Awake, I vow to read

the dendro-dream. I follow

smoke signals through a maze of growth rings.


When I reach

the mighty, burning tree, I fall

on my knees to gather seeds from holy ash.


Flames consume

my flesh but still the coat remains intact.

As I die, I see a man appear in tattered rags.


“Excuse me, sir,”

he asks, “May I take your coat?”

“Yes,” I gasp, “Take it to a promised land.”


Bio

Charlie Espinosa is a writer from Virginia, currently based in California.
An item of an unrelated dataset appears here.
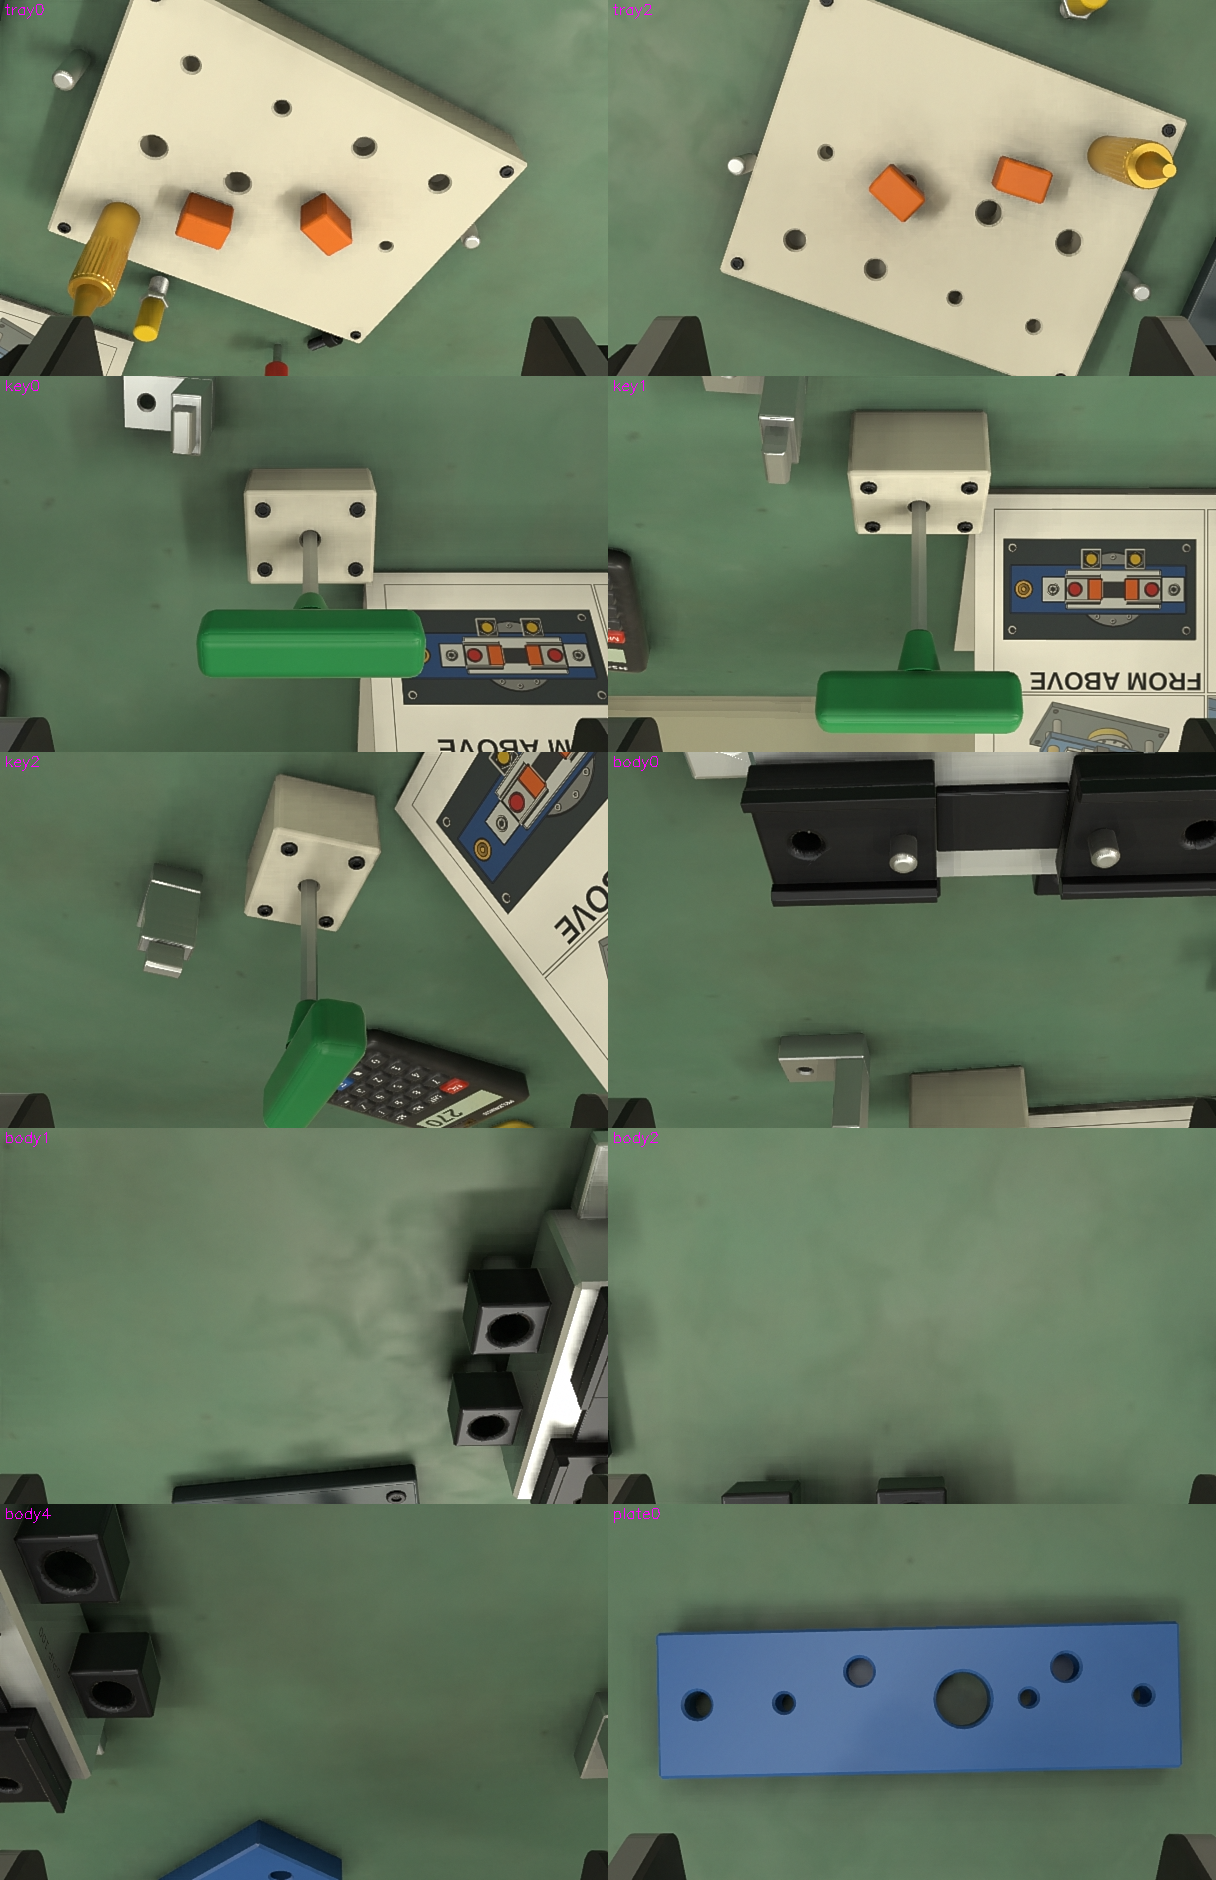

His prose and poetry appear or are forthcoming in Flyway, The Fourth River, Apparition Lit, Strange Horizons, Naugatuck River Review, and First Literary Review-East. An environmental journalist, he delights in the humor and mystery of the natural world.

Author's note

The Bible is chock-full of climate themes—flood, drought, famine, migration, wealth inequality, apocalypse, it’s all there. I think how we view climate change is even shaped by biblical myth. The story of Joseph in Genesis was a natural fit for this poem. Joseph is kind of a jerk who thinks he’s better than his brothers and has no qualms with getting rich while others starve. The fancy coat Joseph gets from his father reminded me of how crunchy liberals, myself included, will buy pricey, “sustainable” products to feel more pious. But Joseph’s story is also about the power of dreams and imagining a better world, which steered the poem away from satire towards its more hopeful ending.